Je suis né et j’ai vécu une bonne partie de ma jeunesse dans une petite ville de province où tout le monde connaissait tout le monde…ou presque.
On avait nos « orginaux ». Il doit y en avoir aussi dans les grandes villes , mais ils sont noyés dans la masse.
Je me souviens d’un grand gars , sec comme une trique , qu’on avait baptisé « Napoléon »…Va savoir pourquoi. Quand il lui arrivait de passer devant l’école , à la sortie des classes , les gamins gueulaient" : « Napoléon , Napoléon ». Au début , il trouvait ça amusant , mais à la longue , il s’était lassé de ces quolibets et nous jetait des cailloux.

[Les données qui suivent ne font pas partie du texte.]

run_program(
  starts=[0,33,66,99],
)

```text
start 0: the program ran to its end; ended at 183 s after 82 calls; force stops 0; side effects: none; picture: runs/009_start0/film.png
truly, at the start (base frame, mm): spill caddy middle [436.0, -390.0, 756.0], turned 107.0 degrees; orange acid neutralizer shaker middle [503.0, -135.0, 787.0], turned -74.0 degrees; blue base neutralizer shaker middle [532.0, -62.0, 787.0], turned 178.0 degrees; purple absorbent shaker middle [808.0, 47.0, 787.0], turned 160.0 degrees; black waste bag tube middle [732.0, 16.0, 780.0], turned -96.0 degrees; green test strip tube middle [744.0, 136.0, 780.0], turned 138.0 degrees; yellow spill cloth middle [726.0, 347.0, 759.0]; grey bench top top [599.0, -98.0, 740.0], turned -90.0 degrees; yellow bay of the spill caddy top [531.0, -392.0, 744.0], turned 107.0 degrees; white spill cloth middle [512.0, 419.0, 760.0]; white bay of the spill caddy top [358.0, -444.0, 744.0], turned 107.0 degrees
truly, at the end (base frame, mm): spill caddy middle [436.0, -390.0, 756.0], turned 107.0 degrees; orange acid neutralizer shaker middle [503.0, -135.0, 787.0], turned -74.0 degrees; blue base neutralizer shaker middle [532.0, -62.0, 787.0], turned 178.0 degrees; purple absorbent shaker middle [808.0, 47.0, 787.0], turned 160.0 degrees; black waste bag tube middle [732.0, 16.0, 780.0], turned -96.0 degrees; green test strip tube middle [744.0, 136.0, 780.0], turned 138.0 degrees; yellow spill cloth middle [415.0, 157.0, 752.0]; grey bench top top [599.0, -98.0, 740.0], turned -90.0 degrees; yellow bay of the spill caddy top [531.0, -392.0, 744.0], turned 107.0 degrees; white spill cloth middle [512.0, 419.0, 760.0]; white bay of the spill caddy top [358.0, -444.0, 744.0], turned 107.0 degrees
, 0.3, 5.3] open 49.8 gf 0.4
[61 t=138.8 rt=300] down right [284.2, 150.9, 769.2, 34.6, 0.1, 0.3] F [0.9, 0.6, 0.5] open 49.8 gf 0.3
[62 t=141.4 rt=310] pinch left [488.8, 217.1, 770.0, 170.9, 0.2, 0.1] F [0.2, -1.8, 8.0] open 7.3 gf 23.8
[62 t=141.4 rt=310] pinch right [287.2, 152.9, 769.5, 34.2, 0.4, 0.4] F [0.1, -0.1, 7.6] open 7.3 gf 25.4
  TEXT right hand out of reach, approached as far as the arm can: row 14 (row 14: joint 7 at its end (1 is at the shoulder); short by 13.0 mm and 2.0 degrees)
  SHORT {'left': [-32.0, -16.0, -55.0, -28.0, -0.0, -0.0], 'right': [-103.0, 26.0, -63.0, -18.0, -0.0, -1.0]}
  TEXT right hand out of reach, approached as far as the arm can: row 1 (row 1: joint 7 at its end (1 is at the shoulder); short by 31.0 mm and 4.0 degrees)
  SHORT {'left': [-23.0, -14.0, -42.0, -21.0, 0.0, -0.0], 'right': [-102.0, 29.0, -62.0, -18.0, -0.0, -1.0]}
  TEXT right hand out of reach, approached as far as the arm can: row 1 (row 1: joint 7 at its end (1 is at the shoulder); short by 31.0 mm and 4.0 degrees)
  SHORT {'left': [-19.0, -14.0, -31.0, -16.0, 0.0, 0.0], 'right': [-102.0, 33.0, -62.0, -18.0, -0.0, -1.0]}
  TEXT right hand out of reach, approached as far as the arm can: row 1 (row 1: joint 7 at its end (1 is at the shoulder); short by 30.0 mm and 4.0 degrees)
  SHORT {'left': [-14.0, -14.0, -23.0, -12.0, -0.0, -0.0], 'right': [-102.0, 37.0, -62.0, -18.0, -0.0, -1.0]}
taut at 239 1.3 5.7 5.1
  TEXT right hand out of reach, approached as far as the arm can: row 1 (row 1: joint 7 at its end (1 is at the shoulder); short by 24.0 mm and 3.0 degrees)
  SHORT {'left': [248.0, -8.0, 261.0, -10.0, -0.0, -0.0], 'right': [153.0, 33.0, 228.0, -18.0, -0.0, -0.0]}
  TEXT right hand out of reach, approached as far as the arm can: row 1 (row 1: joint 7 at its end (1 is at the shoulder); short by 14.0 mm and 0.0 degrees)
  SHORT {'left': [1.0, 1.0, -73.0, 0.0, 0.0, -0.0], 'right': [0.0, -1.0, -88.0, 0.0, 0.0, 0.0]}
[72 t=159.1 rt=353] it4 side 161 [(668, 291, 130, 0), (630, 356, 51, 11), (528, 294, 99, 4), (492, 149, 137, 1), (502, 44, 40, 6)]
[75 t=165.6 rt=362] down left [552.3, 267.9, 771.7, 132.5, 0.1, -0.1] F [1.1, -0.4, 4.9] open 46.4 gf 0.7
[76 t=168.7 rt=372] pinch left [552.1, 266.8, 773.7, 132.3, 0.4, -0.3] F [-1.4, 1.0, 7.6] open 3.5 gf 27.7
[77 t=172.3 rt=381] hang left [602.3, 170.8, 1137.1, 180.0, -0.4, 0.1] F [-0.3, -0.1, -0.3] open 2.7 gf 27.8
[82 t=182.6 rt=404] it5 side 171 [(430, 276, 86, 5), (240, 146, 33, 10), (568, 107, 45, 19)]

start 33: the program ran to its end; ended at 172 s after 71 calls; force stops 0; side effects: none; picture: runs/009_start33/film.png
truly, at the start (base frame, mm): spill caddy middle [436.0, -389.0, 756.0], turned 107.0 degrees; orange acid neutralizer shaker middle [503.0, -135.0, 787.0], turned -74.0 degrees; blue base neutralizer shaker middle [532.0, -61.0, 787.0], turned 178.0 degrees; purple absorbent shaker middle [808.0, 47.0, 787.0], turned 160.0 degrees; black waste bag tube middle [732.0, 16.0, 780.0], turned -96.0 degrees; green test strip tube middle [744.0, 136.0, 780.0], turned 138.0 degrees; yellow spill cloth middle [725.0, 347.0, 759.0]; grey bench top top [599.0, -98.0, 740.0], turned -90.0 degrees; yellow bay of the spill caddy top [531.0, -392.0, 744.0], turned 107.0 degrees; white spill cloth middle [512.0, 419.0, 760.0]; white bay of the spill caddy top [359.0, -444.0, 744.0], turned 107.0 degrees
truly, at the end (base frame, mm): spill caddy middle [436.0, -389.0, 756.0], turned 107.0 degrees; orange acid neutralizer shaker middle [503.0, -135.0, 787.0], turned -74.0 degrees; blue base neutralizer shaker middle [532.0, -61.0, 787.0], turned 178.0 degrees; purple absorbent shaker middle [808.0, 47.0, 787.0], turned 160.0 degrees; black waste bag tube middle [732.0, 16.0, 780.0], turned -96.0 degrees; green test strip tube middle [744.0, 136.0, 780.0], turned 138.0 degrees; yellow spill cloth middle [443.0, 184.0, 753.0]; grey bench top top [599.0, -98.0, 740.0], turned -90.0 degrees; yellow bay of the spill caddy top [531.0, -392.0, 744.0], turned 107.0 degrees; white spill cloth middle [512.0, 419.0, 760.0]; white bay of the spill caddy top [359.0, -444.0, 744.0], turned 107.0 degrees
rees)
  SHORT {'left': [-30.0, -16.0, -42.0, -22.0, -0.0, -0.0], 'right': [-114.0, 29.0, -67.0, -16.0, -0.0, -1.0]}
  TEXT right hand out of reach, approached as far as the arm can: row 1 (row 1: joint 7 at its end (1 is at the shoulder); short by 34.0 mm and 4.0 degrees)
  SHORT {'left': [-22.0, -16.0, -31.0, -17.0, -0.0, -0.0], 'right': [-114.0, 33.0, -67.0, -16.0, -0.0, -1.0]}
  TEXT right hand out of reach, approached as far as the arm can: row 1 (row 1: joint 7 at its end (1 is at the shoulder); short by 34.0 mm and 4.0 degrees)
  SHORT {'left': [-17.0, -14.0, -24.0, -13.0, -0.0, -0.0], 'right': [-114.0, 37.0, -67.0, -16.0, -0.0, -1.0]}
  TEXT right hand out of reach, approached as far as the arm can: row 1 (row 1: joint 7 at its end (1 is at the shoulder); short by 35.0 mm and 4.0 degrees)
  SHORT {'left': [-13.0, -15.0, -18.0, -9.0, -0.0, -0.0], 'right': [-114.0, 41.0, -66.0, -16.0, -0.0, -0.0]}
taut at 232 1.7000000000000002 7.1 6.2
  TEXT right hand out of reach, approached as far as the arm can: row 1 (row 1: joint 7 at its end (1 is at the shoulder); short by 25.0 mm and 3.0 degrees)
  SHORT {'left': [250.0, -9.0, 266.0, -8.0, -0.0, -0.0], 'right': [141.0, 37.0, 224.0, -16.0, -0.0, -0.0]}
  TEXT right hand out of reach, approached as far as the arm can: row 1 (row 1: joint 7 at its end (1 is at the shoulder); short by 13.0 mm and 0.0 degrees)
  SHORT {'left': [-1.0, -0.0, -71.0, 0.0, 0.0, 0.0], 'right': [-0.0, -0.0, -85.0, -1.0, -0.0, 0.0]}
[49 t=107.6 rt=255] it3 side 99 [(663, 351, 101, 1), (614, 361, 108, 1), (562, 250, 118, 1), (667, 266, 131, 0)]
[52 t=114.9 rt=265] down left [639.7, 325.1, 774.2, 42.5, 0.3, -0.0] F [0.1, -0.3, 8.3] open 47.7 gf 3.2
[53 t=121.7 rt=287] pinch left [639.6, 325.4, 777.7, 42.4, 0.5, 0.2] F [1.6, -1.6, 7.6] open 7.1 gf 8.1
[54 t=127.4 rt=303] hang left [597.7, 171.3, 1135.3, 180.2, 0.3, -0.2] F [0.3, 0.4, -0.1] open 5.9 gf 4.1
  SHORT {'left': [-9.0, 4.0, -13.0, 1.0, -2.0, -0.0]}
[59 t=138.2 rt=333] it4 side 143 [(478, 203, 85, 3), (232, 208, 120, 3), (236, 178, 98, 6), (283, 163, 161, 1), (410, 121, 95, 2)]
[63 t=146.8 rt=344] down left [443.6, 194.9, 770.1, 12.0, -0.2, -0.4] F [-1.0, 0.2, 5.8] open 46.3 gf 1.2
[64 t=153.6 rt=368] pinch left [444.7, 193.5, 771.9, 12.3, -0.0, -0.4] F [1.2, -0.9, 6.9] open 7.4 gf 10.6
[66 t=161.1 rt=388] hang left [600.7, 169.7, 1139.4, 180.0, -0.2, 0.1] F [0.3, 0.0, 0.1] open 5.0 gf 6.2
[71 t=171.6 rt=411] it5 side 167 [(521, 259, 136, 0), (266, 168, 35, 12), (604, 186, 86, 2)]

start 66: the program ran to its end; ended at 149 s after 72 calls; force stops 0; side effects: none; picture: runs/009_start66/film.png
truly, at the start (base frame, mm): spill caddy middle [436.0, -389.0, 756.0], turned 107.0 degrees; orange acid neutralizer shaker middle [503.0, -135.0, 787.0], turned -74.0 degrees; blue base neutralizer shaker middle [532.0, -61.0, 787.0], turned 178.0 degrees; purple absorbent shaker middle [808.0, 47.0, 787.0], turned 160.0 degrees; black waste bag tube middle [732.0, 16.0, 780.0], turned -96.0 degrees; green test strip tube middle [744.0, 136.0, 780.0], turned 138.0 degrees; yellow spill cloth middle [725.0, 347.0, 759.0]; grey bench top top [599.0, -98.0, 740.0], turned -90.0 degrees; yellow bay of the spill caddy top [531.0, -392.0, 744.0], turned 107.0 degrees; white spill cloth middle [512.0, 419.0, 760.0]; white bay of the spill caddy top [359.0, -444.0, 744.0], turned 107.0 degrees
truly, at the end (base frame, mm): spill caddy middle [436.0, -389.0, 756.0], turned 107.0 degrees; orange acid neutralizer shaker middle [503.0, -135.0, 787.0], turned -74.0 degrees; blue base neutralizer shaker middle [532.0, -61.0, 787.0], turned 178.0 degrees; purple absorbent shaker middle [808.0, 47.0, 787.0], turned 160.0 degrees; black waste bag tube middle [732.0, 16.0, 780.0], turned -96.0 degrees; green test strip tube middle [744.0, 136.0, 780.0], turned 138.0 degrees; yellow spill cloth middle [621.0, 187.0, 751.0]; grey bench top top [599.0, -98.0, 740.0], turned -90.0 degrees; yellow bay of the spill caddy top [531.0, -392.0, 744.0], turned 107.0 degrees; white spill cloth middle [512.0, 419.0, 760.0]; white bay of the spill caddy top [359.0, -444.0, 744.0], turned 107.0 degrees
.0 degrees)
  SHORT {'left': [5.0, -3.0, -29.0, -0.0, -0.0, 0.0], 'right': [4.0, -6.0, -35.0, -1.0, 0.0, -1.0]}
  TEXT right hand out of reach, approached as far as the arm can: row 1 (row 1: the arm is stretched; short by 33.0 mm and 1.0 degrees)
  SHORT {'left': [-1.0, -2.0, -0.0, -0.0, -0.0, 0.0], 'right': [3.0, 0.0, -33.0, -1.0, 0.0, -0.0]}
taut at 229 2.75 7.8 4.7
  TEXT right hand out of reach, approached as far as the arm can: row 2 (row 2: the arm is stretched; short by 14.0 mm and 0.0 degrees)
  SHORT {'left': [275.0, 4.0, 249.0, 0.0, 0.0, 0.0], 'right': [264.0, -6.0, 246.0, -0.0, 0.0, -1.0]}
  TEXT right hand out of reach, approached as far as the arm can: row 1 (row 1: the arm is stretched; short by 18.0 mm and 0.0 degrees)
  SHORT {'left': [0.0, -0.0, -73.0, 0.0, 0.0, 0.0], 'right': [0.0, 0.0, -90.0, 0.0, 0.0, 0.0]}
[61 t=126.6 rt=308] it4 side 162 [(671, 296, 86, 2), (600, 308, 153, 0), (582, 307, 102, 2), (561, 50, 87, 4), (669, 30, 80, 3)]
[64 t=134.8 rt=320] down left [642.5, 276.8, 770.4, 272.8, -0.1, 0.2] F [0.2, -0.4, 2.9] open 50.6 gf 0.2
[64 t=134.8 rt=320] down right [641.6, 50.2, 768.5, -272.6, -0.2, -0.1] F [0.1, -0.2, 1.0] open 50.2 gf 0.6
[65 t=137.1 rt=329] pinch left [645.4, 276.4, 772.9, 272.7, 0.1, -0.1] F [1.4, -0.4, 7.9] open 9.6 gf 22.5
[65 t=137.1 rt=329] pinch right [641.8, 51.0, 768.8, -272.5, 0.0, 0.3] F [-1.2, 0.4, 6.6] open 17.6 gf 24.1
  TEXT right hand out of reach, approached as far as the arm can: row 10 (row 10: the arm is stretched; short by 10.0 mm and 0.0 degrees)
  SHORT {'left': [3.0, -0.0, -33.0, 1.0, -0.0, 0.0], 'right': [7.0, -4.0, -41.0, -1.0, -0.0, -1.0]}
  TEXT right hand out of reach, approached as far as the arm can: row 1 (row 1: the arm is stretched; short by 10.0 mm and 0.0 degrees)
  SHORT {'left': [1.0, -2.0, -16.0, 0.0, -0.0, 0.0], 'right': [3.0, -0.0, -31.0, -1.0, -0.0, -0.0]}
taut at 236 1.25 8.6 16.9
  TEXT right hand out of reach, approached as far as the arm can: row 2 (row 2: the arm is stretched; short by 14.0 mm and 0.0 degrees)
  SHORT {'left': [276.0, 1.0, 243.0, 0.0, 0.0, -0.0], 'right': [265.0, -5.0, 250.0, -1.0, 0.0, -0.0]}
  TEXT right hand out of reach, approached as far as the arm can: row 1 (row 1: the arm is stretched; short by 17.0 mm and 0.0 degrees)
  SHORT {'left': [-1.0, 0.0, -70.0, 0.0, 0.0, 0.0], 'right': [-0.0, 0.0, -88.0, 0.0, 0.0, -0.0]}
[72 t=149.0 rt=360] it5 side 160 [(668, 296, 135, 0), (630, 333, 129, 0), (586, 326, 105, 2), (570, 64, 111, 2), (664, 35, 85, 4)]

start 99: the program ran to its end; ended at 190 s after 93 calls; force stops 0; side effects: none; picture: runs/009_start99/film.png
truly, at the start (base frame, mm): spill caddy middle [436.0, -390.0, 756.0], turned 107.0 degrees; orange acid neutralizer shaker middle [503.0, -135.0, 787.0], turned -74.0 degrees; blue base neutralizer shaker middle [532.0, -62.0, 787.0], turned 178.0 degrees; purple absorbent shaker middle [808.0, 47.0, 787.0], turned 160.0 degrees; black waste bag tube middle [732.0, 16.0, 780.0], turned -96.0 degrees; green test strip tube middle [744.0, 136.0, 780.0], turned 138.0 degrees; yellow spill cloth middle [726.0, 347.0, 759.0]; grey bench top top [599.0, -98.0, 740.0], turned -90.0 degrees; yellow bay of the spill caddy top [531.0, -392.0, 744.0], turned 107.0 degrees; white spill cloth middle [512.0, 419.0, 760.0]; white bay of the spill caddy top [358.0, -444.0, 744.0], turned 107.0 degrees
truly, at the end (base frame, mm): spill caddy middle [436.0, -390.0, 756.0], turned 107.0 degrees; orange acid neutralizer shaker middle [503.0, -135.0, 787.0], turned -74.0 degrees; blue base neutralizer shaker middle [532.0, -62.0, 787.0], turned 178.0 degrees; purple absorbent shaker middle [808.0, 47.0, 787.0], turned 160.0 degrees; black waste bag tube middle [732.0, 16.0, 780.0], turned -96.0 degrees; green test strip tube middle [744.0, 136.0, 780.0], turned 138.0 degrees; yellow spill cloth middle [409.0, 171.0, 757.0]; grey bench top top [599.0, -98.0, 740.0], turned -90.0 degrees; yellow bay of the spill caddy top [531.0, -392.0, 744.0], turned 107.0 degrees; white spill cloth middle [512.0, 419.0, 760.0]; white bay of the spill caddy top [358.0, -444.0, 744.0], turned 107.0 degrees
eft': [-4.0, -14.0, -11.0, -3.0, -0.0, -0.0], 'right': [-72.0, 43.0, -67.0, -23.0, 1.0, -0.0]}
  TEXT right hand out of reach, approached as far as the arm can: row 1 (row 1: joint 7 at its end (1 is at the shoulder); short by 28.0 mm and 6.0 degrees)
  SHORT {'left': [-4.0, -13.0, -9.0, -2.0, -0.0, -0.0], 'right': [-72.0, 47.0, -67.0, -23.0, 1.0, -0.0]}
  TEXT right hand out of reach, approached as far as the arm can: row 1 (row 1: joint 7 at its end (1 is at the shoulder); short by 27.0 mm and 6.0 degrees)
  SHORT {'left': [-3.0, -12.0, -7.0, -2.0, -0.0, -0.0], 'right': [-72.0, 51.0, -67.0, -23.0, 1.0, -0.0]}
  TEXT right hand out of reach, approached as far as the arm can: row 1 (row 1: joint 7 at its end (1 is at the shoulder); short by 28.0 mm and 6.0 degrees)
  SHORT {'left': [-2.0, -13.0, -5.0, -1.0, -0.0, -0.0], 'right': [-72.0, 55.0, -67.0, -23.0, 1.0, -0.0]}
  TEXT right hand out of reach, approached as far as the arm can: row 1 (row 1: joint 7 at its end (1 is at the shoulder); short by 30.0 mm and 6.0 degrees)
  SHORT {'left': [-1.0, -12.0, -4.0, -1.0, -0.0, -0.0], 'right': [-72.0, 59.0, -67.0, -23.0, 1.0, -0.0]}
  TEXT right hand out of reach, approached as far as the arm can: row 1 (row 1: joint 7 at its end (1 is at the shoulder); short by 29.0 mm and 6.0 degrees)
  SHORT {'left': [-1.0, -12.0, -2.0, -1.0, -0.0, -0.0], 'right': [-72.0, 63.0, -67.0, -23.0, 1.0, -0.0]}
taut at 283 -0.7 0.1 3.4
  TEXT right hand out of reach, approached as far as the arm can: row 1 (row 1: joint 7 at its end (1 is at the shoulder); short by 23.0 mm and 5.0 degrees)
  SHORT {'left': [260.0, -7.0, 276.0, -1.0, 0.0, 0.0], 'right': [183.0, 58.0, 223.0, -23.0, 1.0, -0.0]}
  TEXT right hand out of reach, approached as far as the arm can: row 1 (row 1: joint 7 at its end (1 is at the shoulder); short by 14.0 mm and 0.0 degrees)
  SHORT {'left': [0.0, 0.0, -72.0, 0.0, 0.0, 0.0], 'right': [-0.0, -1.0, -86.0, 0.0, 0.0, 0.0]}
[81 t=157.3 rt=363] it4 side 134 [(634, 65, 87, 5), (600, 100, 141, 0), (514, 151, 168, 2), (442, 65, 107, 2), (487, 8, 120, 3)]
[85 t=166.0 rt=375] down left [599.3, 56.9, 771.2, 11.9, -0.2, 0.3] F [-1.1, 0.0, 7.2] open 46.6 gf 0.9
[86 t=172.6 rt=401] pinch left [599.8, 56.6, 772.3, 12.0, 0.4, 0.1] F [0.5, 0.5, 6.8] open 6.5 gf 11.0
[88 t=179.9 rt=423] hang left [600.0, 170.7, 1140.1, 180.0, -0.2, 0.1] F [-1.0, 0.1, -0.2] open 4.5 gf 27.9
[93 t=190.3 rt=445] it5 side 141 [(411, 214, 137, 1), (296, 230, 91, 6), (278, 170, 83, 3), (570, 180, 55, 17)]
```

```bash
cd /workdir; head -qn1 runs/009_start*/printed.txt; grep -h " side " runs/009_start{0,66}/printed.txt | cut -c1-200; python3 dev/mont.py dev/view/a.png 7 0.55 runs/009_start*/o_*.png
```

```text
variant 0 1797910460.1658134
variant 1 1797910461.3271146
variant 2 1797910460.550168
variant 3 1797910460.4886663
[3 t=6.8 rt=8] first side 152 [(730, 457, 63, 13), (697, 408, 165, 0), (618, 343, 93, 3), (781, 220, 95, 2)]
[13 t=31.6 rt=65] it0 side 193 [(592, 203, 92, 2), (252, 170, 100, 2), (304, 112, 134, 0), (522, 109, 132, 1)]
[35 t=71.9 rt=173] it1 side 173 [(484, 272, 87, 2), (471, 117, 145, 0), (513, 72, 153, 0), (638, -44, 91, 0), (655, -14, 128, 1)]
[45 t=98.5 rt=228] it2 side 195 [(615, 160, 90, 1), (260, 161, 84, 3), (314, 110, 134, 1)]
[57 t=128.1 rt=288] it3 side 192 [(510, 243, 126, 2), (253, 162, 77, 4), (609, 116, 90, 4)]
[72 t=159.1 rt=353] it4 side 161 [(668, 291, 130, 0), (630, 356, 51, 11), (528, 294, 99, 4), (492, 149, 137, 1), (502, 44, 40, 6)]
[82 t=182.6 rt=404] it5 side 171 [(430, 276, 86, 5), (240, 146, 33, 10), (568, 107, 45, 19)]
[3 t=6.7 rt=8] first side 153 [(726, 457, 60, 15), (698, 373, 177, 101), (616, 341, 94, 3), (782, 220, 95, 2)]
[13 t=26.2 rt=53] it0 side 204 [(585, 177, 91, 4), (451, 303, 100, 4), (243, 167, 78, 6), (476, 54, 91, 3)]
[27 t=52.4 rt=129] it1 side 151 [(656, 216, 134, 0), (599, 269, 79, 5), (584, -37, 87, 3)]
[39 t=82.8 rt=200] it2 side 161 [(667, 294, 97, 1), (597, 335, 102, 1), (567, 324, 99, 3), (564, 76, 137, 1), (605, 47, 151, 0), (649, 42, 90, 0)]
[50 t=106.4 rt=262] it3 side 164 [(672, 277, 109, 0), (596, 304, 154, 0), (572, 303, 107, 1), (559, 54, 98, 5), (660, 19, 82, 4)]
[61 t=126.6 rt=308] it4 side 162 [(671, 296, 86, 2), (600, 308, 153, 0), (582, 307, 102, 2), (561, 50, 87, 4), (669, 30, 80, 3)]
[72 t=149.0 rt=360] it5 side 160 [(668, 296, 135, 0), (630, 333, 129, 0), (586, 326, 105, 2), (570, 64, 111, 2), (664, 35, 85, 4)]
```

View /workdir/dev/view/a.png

On avait aussi « le François » , un simplet qui se promenait toujours avec son harmonica et allait de maison en maison pour mendier « un petit quignon de pain » ; c’était une dizaine ou une quinzaine d’années après la fin de la guerre. l
Il y a avait également un petit vieux qui poussait une charette. Il avait les jambes très arquées et pour cette raison , les garnements l’interpelaient du doux nom de "coucouille ". Comme les gamins peuvent être cruels.
Jamais on se posait la question de savoir quel passé ils avaient eu.
Récemment , j'ai découvert une originale allemande qui vivait , au siècle dernier , dans un coin de la Forêt Noire que je connais bien , sur un plateau , non loin du Kandel et que l'on appelait pour cette raison " das Plattewieble , la petit commère du plateau".
Josefina Schuler , de son vrai nom, est née en 1854 dans une ferme située sur un plateau, non loin du Kandel.
Elle était tout petite : 1,40 m et passait le plus clair de son temps à chanter.
A l’âge de 30 ans , Josefina se trouve enceinte , hors mariage , des oeuvres d’un berger et accouche d’une fille qui va devenir l’objet de toute sa tendresse et de tout son amour. Hélas , la petite fille meurt de la diphtérie à l’âge de 5 ans et c’est à partir de ce moment que tout se dégrade.
Josefina ne dormira plus jamais dans un lit , mais sur le banc du poële en faïence ( Kachelofen).Pour elle, se coucher dans un lit , cela signifiait risquer de mourir.
La banc du Kachelofen était aussi son atelier. Elle fabriquait , en effet , des balais qu’elle vendait pour gagner sa vie.D’où son autre surnom :« Kandelhexe=la sorcière du Kandel. »
Quand la vente des balais ne rapportait pas assez d’argent , elle allait mendier de ferme en ferme sa nourriture de base ; du pain , du lard et du kirsch.
Elle portait sur sa tête un chapeau d’homme tout cabossé , avait toujours une pipe à la bouche et mendiait un peu de tabac.Trois robes l’une sur l’autre lui permettaient de ne pas trop souffrir du froid.
Vers la fin de sa vie , elle avait cessé de se laver.
Elle se laissait , contre quelques pièces , photographier par des promeneurs.
Elles est morte en 1936 et est enterrée , avec sa chère pipe , au petit cimetière de St Peter.
Son histoire m’a touché. Je crois que , quand je retournerai dans le coin , j’irai voir sa tombe.
https://www.hochschwarzwald.de/Reisemagazin/Alle-Geschichten/Historie/Das-Plattenwieble
Josefina n’est pas complètement tombée das l’oubli , puisqu’une corporation de « fous » du carnaval alémanique en a fait sa personne de référence et c’est bien comme ça , je trouve.